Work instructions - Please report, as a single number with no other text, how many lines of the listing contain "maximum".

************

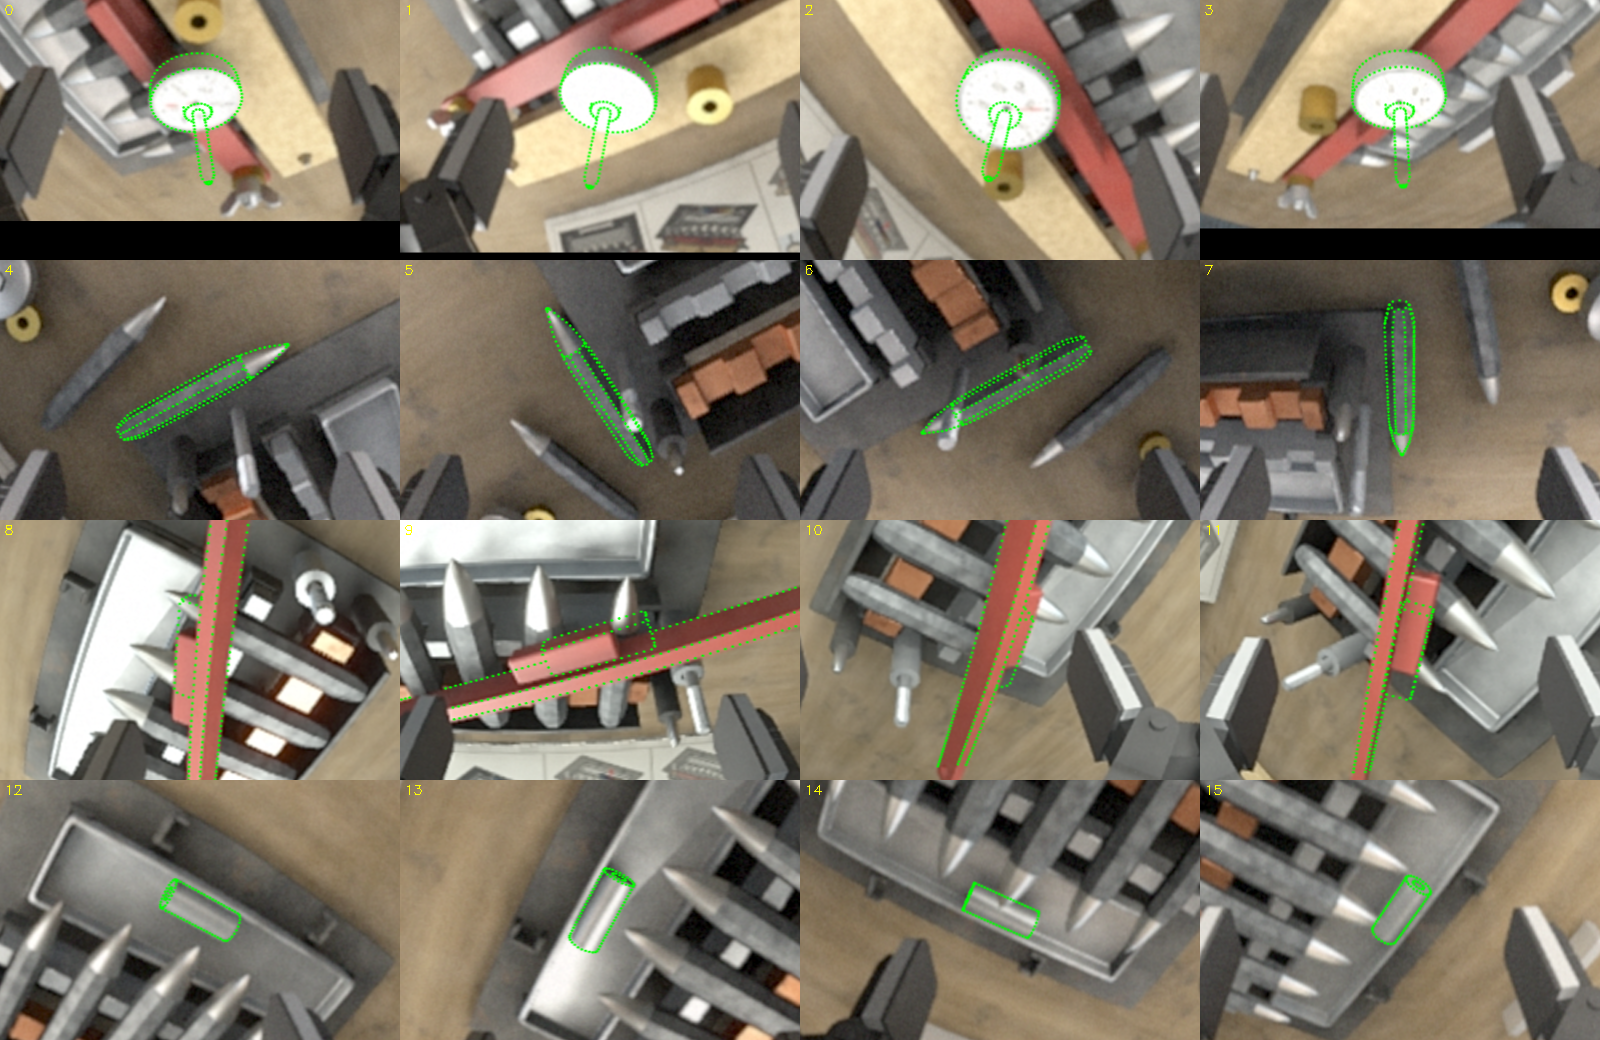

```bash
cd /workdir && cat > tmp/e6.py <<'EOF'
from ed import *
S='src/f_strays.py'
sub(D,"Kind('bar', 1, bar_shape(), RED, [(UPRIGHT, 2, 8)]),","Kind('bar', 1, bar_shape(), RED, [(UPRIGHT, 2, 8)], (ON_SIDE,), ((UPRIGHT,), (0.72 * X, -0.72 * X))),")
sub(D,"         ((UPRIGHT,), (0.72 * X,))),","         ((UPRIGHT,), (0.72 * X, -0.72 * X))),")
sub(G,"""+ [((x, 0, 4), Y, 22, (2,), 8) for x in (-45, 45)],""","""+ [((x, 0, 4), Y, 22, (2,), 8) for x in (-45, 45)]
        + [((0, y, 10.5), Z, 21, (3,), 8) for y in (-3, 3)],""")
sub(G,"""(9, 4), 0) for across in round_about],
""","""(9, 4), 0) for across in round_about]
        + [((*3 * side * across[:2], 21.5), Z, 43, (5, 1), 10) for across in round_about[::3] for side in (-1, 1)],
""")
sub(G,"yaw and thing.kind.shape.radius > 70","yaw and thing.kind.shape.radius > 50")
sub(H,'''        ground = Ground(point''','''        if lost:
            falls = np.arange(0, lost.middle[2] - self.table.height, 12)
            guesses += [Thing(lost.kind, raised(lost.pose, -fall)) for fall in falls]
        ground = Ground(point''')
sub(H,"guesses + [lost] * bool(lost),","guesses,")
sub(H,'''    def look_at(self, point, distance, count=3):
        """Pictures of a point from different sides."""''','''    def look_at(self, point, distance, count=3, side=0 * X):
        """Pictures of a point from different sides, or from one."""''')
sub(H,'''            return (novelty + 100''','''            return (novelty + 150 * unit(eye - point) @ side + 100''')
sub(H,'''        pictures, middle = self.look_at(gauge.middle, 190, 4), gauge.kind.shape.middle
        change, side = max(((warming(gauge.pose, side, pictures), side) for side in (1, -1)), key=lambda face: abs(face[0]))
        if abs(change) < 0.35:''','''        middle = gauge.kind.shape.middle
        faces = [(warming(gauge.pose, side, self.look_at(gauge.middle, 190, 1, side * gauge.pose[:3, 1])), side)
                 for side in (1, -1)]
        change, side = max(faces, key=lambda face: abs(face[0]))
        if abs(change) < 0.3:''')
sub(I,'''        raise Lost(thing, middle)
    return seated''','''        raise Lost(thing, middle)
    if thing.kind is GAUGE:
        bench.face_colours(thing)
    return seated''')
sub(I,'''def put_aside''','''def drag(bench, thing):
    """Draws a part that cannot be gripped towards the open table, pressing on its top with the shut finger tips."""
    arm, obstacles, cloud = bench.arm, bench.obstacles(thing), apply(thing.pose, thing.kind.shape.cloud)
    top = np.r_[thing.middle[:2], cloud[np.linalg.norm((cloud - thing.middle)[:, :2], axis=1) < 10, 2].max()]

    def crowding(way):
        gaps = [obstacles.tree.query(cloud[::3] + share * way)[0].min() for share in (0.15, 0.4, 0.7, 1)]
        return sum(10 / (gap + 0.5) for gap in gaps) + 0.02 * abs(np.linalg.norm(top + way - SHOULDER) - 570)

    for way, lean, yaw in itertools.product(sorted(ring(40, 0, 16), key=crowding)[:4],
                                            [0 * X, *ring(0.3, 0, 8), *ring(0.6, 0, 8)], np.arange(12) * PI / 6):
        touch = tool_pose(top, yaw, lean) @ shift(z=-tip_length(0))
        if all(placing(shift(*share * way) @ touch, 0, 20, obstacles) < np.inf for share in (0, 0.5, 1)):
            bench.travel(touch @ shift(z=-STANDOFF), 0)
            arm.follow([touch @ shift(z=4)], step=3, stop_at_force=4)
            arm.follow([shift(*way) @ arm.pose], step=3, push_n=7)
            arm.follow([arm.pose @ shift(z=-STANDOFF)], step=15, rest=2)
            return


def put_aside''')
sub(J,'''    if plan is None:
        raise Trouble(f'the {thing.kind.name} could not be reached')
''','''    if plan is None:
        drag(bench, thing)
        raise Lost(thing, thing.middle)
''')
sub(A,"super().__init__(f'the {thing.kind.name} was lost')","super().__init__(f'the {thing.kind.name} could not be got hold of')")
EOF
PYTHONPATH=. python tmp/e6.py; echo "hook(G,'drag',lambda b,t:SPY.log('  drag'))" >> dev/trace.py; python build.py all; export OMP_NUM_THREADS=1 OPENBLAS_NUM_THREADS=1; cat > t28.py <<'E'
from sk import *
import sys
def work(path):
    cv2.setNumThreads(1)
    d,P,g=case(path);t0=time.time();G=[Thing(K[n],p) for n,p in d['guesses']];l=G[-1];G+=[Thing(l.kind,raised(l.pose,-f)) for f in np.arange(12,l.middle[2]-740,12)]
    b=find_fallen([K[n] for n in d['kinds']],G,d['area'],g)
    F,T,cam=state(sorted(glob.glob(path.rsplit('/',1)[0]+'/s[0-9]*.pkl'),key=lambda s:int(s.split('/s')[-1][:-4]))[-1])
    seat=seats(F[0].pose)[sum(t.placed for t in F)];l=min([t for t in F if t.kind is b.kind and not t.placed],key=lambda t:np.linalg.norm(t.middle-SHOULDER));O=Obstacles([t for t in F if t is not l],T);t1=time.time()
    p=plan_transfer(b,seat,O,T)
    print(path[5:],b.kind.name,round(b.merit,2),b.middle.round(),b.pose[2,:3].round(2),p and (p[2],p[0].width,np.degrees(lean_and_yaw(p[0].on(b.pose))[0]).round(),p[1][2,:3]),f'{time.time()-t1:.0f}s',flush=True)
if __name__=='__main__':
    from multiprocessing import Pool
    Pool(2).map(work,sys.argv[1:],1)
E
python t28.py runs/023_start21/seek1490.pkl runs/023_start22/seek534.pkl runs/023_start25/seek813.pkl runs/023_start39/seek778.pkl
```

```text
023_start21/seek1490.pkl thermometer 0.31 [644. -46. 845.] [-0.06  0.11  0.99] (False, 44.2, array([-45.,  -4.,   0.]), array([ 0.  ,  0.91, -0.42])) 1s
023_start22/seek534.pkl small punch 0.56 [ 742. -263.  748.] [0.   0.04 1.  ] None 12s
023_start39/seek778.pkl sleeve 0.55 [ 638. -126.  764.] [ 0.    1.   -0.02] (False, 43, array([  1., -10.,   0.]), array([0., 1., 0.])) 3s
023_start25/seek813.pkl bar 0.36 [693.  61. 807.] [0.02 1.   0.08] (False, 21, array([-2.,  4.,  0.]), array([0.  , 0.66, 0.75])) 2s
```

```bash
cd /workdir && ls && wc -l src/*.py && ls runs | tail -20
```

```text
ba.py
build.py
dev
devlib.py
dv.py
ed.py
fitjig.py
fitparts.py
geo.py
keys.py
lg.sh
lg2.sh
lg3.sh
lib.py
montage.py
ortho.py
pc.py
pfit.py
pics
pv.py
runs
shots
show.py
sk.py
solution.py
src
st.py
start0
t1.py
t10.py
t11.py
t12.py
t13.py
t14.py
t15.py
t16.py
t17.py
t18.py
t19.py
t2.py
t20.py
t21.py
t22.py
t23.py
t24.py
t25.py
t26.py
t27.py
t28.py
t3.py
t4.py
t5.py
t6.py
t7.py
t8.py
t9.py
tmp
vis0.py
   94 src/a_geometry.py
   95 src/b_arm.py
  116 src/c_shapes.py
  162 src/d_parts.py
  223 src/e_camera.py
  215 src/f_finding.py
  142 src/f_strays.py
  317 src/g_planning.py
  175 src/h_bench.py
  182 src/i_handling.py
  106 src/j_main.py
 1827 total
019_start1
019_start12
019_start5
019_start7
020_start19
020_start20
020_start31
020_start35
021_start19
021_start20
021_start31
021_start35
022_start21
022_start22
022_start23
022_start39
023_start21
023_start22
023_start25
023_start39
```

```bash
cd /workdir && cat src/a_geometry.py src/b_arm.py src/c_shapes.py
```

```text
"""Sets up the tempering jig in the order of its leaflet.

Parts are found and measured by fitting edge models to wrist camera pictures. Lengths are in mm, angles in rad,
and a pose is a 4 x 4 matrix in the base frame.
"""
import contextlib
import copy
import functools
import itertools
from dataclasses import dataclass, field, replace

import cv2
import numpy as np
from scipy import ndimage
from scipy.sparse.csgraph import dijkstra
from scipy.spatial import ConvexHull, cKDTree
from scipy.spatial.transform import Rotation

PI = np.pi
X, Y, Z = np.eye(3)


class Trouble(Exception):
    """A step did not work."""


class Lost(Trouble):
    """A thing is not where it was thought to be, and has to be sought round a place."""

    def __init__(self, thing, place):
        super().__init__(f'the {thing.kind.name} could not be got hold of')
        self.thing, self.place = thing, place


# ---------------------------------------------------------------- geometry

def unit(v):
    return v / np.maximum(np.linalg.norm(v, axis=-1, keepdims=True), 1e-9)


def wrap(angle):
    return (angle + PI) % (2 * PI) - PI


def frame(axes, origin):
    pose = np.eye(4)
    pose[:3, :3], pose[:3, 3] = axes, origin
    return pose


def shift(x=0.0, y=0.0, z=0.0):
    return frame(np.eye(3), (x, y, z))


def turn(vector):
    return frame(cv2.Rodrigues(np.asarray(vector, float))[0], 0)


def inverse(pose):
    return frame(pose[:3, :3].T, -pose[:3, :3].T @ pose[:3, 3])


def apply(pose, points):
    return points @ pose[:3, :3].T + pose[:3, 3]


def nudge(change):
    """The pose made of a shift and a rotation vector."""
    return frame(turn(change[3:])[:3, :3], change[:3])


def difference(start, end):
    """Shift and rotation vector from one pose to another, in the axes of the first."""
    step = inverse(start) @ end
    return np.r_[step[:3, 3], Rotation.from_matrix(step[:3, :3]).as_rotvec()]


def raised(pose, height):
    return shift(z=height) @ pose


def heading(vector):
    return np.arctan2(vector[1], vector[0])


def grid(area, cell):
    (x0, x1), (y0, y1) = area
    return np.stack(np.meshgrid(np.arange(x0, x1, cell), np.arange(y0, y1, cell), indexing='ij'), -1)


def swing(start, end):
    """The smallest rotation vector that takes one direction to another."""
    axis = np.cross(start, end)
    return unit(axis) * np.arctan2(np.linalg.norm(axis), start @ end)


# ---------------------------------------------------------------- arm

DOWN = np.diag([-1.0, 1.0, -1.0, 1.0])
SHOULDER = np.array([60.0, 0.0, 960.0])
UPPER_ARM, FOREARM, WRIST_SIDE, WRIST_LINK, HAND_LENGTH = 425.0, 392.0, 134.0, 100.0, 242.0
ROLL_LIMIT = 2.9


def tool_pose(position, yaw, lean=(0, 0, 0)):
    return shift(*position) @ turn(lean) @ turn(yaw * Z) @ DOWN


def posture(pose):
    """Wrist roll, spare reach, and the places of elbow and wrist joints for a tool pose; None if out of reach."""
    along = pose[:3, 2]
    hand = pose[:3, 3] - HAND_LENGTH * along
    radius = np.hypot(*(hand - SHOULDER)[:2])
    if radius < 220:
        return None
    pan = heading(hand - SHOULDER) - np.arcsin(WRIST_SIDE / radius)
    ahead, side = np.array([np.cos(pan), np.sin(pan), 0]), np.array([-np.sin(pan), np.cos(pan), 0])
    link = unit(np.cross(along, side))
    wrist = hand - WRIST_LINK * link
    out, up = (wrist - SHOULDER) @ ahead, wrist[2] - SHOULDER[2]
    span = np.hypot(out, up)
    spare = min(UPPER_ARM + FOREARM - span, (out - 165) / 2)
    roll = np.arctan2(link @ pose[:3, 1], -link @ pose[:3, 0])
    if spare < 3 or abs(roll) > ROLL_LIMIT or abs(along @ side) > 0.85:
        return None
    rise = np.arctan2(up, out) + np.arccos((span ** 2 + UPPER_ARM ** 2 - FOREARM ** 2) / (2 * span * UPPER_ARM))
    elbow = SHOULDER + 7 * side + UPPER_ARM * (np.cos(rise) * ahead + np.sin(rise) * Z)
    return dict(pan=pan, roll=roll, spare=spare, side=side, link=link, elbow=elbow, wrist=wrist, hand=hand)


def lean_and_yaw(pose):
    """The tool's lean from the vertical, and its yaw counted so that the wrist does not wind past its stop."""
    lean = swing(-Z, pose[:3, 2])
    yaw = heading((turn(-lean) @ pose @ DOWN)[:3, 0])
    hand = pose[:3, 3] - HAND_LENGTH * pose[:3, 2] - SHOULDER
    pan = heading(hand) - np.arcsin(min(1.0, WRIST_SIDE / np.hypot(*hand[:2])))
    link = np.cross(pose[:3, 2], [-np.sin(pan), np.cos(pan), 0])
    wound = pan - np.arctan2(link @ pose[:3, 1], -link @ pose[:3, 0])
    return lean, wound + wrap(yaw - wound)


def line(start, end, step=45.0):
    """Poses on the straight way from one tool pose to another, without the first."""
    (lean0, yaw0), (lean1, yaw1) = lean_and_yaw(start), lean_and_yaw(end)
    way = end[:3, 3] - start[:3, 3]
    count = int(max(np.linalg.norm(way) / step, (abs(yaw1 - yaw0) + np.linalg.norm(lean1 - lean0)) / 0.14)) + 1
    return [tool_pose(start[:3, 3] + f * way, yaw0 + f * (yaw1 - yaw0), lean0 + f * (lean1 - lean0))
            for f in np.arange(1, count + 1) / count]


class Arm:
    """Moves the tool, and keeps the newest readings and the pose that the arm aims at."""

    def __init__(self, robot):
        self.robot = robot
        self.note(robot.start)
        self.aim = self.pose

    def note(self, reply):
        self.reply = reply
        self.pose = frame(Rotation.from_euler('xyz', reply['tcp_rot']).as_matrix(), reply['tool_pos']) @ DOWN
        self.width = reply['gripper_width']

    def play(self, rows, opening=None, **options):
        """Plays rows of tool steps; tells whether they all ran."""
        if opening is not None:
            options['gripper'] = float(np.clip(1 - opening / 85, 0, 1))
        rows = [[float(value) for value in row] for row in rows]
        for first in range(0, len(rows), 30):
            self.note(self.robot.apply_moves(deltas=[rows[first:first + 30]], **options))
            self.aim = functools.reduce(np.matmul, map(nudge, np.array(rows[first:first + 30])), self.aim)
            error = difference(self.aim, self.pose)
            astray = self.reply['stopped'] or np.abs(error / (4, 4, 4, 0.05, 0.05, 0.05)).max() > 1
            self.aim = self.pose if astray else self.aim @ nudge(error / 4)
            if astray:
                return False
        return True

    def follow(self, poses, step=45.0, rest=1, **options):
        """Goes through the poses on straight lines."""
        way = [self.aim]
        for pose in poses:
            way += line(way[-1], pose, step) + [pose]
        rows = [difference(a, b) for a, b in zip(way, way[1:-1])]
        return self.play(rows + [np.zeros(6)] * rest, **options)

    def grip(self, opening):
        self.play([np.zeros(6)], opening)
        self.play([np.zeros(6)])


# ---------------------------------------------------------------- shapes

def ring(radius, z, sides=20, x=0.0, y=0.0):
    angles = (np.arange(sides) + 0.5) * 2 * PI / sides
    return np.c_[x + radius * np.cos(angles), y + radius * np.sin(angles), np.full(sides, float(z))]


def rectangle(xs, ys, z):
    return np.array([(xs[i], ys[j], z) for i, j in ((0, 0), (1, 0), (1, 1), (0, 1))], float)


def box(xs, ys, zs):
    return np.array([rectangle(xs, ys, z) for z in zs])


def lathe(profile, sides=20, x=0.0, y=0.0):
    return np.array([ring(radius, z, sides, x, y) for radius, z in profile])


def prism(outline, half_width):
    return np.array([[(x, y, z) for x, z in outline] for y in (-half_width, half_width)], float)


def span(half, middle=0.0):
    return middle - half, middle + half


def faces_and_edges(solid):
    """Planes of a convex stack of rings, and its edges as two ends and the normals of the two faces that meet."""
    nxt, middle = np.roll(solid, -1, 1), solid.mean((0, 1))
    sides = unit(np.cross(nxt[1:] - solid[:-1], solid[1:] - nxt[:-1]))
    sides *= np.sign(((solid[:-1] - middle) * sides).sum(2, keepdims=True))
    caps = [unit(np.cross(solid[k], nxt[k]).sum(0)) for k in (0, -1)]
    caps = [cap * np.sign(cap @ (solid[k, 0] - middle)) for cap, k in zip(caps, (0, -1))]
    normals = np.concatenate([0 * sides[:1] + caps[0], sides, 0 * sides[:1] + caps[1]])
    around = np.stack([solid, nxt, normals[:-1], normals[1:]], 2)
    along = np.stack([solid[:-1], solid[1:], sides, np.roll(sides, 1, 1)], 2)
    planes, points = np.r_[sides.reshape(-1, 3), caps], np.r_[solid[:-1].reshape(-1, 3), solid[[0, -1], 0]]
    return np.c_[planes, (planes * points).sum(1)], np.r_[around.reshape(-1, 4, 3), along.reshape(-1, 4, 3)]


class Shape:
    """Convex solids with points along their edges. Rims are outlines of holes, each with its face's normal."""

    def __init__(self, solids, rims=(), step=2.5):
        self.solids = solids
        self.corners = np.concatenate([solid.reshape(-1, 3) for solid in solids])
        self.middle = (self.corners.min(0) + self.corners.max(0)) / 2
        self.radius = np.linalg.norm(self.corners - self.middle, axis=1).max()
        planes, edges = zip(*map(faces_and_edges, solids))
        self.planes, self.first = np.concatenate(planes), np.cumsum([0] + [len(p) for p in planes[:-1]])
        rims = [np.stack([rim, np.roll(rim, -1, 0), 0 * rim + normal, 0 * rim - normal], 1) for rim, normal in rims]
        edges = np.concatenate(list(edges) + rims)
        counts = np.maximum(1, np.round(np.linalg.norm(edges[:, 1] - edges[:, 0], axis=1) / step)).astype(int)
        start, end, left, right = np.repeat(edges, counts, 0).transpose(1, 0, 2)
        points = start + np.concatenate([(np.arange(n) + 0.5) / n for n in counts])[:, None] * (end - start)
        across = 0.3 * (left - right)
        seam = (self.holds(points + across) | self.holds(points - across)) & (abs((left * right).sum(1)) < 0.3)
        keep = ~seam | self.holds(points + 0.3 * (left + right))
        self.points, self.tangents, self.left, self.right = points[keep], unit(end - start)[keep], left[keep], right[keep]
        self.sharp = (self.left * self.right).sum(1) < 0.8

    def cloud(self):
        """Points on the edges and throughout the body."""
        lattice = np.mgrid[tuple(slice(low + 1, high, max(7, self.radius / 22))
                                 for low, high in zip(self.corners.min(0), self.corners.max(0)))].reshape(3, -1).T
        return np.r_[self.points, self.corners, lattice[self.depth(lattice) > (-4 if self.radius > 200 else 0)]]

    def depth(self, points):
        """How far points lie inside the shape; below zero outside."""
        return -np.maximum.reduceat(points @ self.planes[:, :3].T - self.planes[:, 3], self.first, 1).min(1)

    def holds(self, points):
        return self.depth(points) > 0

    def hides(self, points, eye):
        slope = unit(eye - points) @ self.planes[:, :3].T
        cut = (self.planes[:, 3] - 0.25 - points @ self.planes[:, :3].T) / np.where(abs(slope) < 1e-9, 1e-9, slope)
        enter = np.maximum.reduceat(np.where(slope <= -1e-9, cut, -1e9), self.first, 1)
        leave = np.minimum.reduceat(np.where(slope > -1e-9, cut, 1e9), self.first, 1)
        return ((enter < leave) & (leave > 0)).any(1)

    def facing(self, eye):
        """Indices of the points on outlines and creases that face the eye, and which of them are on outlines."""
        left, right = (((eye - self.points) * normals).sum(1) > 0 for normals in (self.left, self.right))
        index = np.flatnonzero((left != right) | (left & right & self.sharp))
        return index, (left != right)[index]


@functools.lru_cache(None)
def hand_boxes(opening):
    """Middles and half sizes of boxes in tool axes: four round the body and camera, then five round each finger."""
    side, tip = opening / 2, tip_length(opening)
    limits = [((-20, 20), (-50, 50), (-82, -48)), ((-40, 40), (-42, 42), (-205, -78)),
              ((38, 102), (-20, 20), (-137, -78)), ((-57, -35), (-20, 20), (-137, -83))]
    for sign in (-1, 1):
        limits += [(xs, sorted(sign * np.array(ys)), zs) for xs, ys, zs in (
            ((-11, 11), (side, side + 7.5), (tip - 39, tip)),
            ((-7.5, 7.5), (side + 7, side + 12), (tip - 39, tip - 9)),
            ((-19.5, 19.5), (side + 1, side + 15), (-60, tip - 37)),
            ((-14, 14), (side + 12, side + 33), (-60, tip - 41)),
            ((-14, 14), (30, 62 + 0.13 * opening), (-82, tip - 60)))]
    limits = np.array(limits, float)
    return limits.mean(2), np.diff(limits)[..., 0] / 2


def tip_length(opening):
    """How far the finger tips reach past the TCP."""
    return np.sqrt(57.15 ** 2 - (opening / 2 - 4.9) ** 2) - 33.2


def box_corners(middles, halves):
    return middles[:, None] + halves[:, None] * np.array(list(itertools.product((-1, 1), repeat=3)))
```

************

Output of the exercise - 4